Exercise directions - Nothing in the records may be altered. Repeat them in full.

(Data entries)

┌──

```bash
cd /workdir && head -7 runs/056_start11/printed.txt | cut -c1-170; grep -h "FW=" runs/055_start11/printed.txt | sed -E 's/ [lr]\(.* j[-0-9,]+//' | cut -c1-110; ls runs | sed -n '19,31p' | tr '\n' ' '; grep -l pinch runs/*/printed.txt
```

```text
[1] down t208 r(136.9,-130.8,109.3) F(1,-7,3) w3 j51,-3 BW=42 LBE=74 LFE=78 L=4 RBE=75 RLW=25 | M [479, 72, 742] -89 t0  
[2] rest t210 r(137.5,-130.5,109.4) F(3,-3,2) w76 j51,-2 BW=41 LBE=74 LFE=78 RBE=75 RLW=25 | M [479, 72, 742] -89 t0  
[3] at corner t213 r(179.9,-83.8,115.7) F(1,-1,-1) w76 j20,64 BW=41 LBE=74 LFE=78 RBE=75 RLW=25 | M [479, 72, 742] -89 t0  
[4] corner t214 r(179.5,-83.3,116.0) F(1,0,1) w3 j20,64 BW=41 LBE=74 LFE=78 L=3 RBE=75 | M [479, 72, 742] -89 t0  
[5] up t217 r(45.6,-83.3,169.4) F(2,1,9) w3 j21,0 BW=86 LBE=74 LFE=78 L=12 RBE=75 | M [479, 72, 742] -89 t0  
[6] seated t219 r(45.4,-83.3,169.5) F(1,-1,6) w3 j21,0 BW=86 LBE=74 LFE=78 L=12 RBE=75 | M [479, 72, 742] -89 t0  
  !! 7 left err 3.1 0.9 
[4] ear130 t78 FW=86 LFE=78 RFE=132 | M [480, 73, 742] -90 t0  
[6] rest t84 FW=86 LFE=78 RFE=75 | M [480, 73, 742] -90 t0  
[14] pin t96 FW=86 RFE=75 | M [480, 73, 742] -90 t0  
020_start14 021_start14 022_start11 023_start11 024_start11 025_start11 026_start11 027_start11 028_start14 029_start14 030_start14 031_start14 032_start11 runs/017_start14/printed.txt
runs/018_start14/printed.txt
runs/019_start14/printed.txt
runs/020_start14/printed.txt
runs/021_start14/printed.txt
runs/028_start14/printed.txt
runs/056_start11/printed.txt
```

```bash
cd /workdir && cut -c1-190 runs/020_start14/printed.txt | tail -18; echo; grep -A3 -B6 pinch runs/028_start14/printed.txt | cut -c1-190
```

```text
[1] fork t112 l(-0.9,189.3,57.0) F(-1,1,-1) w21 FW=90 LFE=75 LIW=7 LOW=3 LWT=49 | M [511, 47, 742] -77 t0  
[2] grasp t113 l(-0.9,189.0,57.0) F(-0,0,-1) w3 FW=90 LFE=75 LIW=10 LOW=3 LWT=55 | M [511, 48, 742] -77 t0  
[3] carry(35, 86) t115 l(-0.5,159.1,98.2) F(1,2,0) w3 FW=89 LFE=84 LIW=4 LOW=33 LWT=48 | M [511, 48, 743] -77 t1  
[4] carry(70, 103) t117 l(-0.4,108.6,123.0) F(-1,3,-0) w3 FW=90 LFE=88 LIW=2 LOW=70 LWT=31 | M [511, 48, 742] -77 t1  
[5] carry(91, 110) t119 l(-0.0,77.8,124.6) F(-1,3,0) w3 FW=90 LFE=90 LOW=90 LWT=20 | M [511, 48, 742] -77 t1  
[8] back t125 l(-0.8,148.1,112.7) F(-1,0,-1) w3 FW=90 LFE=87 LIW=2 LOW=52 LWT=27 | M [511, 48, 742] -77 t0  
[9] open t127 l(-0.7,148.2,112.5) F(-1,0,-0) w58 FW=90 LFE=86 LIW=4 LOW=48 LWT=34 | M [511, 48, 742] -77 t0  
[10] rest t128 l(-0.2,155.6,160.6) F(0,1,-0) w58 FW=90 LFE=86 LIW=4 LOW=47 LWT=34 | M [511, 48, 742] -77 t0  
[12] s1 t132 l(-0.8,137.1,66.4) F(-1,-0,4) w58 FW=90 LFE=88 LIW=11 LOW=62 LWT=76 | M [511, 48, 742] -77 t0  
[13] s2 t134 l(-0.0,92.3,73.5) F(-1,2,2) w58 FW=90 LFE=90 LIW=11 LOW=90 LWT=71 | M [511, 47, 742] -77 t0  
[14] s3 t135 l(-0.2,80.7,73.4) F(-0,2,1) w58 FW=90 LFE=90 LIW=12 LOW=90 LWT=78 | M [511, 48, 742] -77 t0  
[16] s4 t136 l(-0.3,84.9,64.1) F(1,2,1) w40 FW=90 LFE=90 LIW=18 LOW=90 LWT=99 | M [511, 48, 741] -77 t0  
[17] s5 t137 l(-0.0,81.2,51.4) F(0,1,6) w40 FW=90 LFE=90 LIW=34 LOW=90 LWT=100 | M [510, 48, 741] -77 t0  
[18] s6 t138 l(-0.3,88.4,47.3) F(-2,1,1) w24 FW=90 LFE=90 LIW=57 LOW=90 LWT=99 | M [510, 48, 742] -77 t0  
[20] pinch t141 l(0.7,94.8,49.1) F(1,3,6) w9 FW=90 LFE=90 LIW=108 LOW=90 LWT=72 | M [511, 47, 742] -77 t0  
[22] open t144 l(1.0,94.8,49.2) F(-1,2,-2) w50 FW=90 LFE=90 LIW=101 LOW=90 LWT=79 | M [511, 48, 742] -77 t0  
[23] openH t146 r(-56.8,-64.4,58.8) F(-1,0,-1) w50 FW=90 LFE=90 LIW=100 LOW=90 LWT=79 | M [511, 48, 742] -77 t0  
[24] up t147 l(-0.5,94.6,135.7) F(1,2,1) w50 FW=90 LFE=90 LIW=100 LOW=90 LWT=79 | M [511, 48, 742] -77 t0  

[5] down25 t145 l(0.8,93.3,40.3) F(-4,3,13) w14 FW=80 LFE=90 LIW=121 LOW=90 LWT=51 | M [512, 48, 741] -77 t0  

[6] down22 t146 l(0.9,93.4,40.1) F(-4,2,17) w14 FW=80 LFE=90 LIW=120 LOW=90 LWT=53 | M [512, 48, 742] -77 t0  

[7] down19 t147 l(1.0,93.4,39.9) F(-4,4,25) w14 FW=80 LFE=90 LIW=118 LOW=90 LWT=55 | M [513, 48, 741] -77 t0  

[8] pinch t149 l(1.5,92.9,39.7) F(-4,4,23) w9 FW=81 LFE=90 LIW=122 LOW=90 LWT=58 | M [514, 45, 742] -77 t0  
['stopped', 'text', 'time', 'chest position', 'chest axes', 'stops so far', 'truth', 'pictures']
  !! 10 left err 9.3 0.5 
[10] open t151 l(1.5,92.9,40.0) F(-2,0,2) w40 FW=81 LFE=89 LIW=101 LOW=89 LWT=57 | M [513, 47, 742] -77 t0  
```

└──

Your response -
```bash
cd /workdir && head -7 runs/056_start11/printed.txt | cut -c1-170; grep -h "FW=" runs/055_start11/printed.txt | sed -E 's/ [lr]\(.* j[-0-9,]+//' | cut -c1-110; ls runs | sed -n '19,31p' | tr '\n' ' '; grep -l pinch runs/*/printed.txt
```

```text
[1] down t208 r(136.9,-130.8,109.3) F(1,-7,3) w3 j51,-3 BW=42 LBE=74 LFE=78 L=4 RBE=75 RLW=25 | M [479, 72, 742] -89 t0  
[2] rest t210 r(137.5,-130.5,109.4) F(3,-3,2) w76 j51,-2 BW=41 LBE=74 LFE=78 RBE=75 RLW=25 | M [479, 72, 742] -89 t0  
[3] at corner t213 r(179.9,-83.8,115.7) F(1,-1,-1) w76 j20,64 BW=41 LBE=74 LFE=78 RBE=75 RLW=25 | M [479, 72, 742] -89 t0  
[4] corner t214 r(179.5,-83.3,116.0) F(1,0,1) w3 j20,64 BW=41 LBE=74 LFE=78 L=3 RBE=75 | M [479, 72, 742] -89 t0  
[5] up t217 r(45.6,-83.3,169.4) F(2,1,9) w3 j21,0 BW=86 LBE=74 LFE=78 L=12 RBE=75 | M [479, 72, 742] -89 t0  
[6] seated t219 r(45.4,-83.3,169.5) F(1,-1,6) w3 j21,0 BW=86 LBE=74 LFE=78 L=12 RBE=75 | M [479, 72, 742] -89 t0  
  !! 7 left err 3.1 0.9 
[4] ear130 t78 FW=86 LFE=78 RFE=132 | M [480, 73, 742] -90 t0  
[6] rest t84 FW=86 LFE=78 RFE=75 | M [480, 73, 742] -90 t0  
[14] pin t96 FW=86 RFE=75 | M [480, 73, 742] -90 t0  
020_start14 021_start14 022_start11 023_start11 024_start11 025_start11 026_start11 027_start11 028_start14 029_start14 030_start14 031_start14 032_start11 runs/017_start14/printed.txt
runs/018_start14/printed.txt
runs/019_start14/printed.txt
runs/020_start14/printed.txt
runs/021_start14/printed.txt
runs/028_start14/printed.txt
runs/056_start11/printed.txt
```

```bash
cd /workdir && cut -c1-190 runs/020_start14/printed.txt | tail -18; echo; grep -A3 -B6 pinch runs/028_start14/printed.txt | cut -c1-190
```

```text
[1] fork t112 l(-0.9,189.3,57.0) F(-1,1,-1) w21 FW=90 LFE=75 LIW=7 LOW=3 LWT=49 | M [511, 47, 742] -77 t0  
[2] grasp t113 l(-0.9,189.0,57.0) F(-0,0,-1) w3 FW=90 LFE=75 LIW=10 LOW=3 LWT=55 | M [511, 48, 742] -77 t0  
[3] carry(35, 86) t115 l(-0.5,159.1,98.2) F(1,2,0) w3 FW=89 LFE=84 LIW=4 LOW=33 LWT=48 | M [511, 48, 743] -77 t1  
[4] carry(70, 103) t117 l(-0.4,108.6,123.0) F(-1,3,-0) w3 FW=90 LFE=88 LIW=2 LOW=70 LWT=31 | M [511, 48, 742] -77 t1  
[5] carry(91, 110) t119 l(-0.0,77.8,124.6) F(-1,3,0) w3 FW=90 LFE=90 LOW=90 LWT=20 | M [511, 48, 742] -77 t1  
[8] back t125 l(-0.8,148.1,112.7) F(-1,0,-1) w3 FW=90 LFE=87 LIW=2 LOW=52 LWT=27 | M [511, 48, 742] -77 t0  
[9] open t127 l(-0.7,148.2,112.5) F(-1,0,-0) w58 FW=90 LFE=86 LIW=4 LOW=48 LWT=34 | M [511, 48, 742] -77 t0  
[10] rest t128 l(-0.2,155.6,160.6) F(0,1,-0) w58 FW=90 LFE=86 LIW=4 LOW=47 LWT=34 | M [511, 48, 742] -77 t0  
[12] s1 t132 l(-0.8,137.1,66.4) F(-1,-0,4) w58 FW=90 LFE=88 LIW=11 LOW=62 LWT=76 | M [511, 48, 742] -77 t0  
[13] s2 t134 l(-0.0,92.3,73.5) F(-1,2,2) w58 FW=90 LFE=90 LIW=11 LOW=90 LWT=71 | M [511, 47, 742] -77 t0  
[14] s3 t135 l(-0.2,80.7,73.4) F(-0,2,1) w58 FW=90 LFE=90 LIW=12 LOW=90 LWT=78 | M [511, 48, 742] -77 t0  
[16] s4 t136 l(-0.3,84.9,64.1) F(1,2,1) w40 FW=90 LFE=90 LIW=18 LOW=90 LWT=99 | M [511, 48, 741] -77 t0  
[17] s5 t137 l(-0.0,81.2,51.4) F(0,1,6) w40 FW=90 LFE=90 LIW=34 LOW=90 LWT=100 | M [510, 48, 741] -77 t0  
[18] s6 t138 l(-0.3,88.4,47.3) F(-2,1,1) w24 FW=90 LFE=90 LIW=57 LOW=90 LWT=99 | M [510, 48, 742] -77 t0  
[20] pinch t141 l(0.7,94.8,49.1) F(1,3,6) w9 FW=90 LFE=90 LIW=108 LOW=90 LWT=72 | M [511, 47, 742] -77 t0  
[22] open t144 l(1.0,94.8,49.2) F(-1,2,-2) w50 FW=90 LFE=90 LIW=101 LOW=90 LWT=79 | M [511, 48, 742] -77 t0  
[23] openH t146 r(-56.8,-64.4,58.8) F(-1,0,-1) w50 FW=90 LFE=90 LIW=100 LOW=90 LWT=79 | M [511, 48, 742] -77 t0  
[24] up t147 l(-0.5,94.6,135.7) F(1,2,1) w50 FW=90 LFE=90 LIW=100 LOW=90 LWT=79 | M [511, 48, 742] -77 t0  

[5] down25 t145 l(0.8,93.3,40.3) F(-4,3,13) w14 FW=80 LFE=90 LIW=121 LOW=90 LWT=51 | M [512, 48, 741] -77 t0  

[6] down22 t146 l(0.9,93.4,40.1) F(-4,2,17) w14 FW=80 LFE=90 LIW=120 LOW=90 LWT=53 | M [512, 48, 742] -77 t0  

[7] down19 t147 l(1.0,93.4,39.9) F(-4,4,25) w14 FW=80 LFE=90 LIW=118 LOW=90 LWT=55 | M [513, 48, 741] -77 t0  

[8] pinch t149 l(1.5,92.9,39.7) F(-4,4,23) w9 FW=81 LFE=90 LIW=122 LOW=90 LWT=58 | M [514, 45, 742] -77 t0  
['stopped', 'text', 'time', 'chest position', 'chest axes', 'stops so far', 'truth', 'pictures']
  !! 10 left err 9.3 0.5 
[10] open t151 l(1.5,92.9,40.0) F(-2,0,2) w40 FW=81 LFE=89 LIW=101 LOW=89 LWT=57 | M [513, 47, 742] -77 t0  
```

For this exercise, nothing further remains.